Dear Eager Young YWAMer,
I saw your sparkling eyes, when I walked into my DTS classroom holding my one-year-old niece’s hand. I saw your shocked mouth, when that week’s amazing speaker called me out by name and bragged about my Kiwi parents. I saw those hungry glances, when I told you what it was like to grow up on a YWAM campus in Hawaii, with all this being the norm. And I heard your honest, beautiful desire on the soccer field at Base Retreat– I want YWAM babies.
But I just have one request, before you do. Simply, listen to a YWAM Kid’s story. This is mine.
“I don’t wanna go.” Growing up between three countries, it’s something that I kept as a secret to myself. Every time we were in and out of New Zealand and Australia? I didn’t want to leave. For university, I chose to move to New Zealand– a childhood dream. But still, I hated leaving Newcastle, Australia– where, at one point in time, all three of my brothers were on staff.
Yet I kept quiet, silenced by the duty I held to God to be content with where He’d placed me.
Then came a two-week trip to Newcastle last March, where I found I couldn’t ignore my heart.
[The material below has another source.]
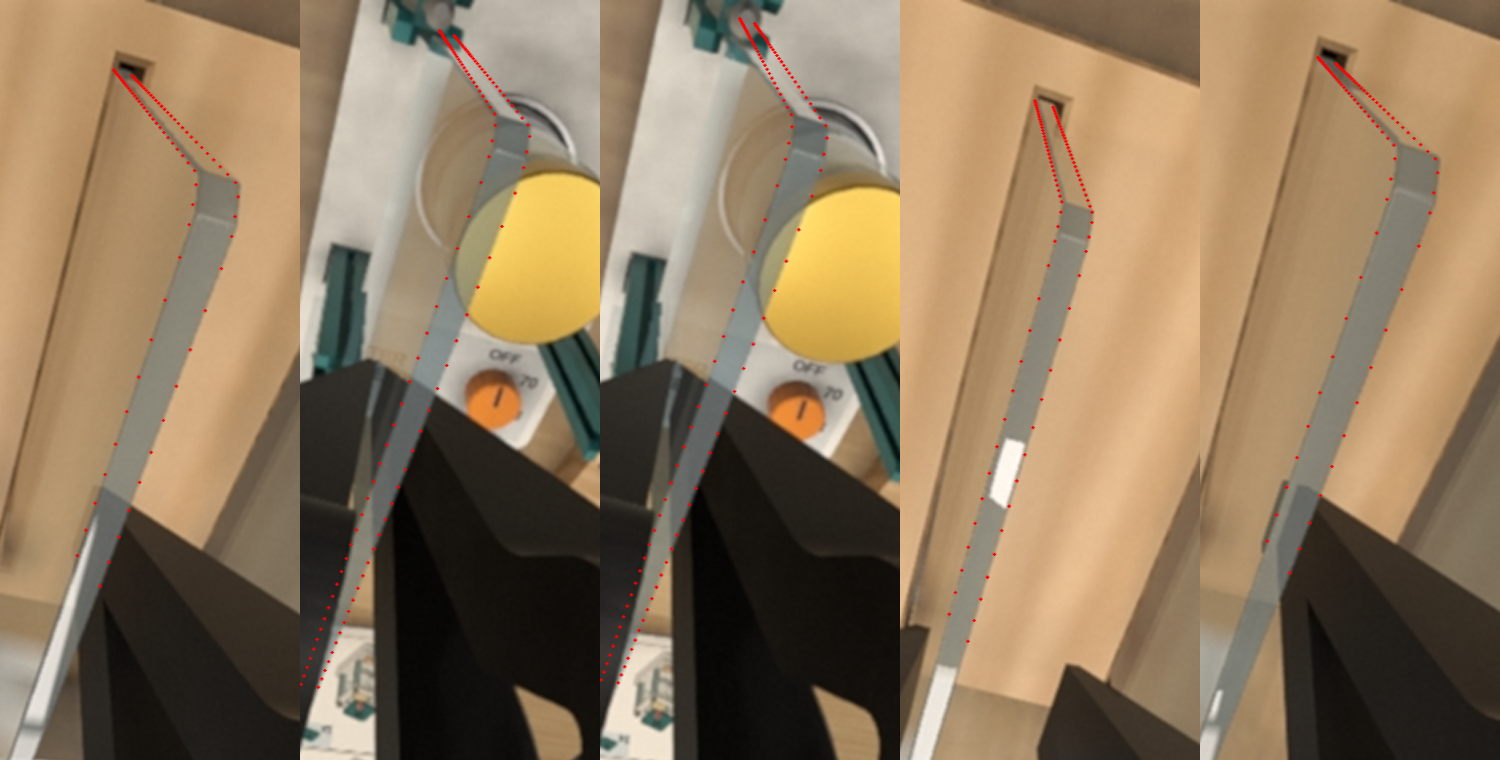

It was still there. Very much alive. Very much beating. Very much wanting to be at home in Australia, not just the visiting sister. And my families in New Zealand, still very much wanting me to stay with them… asked me, Why not?
Fast forward to a winter morning in Amsterdam, my DTS outreach team gathered in our apartment.
Homesickness had run rampant. A few weeks out from finishing DTS, the eleven of us had been thinking of what was ahead, in varying degrees. For some, it stopped them from focussing on what was in front of them. As my teammates prayed around the circle, rawly expressing to God their remorse, something gnawed and squirmed inside of me.
A few weeks before, I’d happily discovered I missed Australia immensely. After three years of bouncing between three home countries, after a whole childhood of not really knowing my place– it was shocking to discover I really did belong somewhere. Even though Europe enchanted me– the Pacific was home.
Yet why was I so frustrated at their homesickness? They had a choice to be on DTS, to leave those places they were born and raised in. I understood, they had grown up with their immediate family around them, saw their extended family often…
And then it hit me, with choking sobs.
“I never had a choice.”
I was always far away from family. Being a missionary kid and the youngest sibling, I rarely had the luxury of choosing to leave my family to go on an adventure. I was already thrust into one– as well as left behind from many.
I mean, I felt incredibly involved in family decisions, don’t let me misrepresent my life to you. When my parents wanted to staff a DTS in Kansas City, they asked Jordan and 12-year-old me to pray about it– I saw a picture of our future house. When we were going take a trip Down Under in the middle of my junior year, we prayed about it– I was stoked.
But the initial choice?
It wasn’t mine. I didn’t choose to be born in a country different from my parents, I didn’t choose to be immersed in YWAM, I didn’t choose to leave my brothers. That all happened, with me incredibly quiet. I fought the helplessness by listing the rewards of a dual-citizen. I survived the unresolved grief by counting my blessings of a YWAM Kid. In short, I thought God didn’t care about my pain.
As I sobbed uncontrollably, knees on the hardwood floor, I found a very different God from my childhood. I found a man. The one who grabs the tissues. Who puts his arms around me. The one who lets me cry– even cries with me. Sure, he wanted my parents to be in missions, and he wanted me to be born in Hawaii. But it doesn’t mean that my story doesn’t gut him from the inside as well. And in the homesickness Jesus whispers, You have the choice– come home.
So, Eager Young Missionary. Us “YWAM babies” don’t get through wounded-free, nor do they grow up with faultless, untainted views of God. We’re human like the rest of you, and though I might not let you know that all the time, it’s true. We walk in inheritances not our own, and we act like we own the place (sometimes we do– I’m talking about you, Ark Park). And whether we like it or not, life becomes this glorious mess of knowing God and making Him known.
So, go have those YWAM babies. I’ll be right along with you.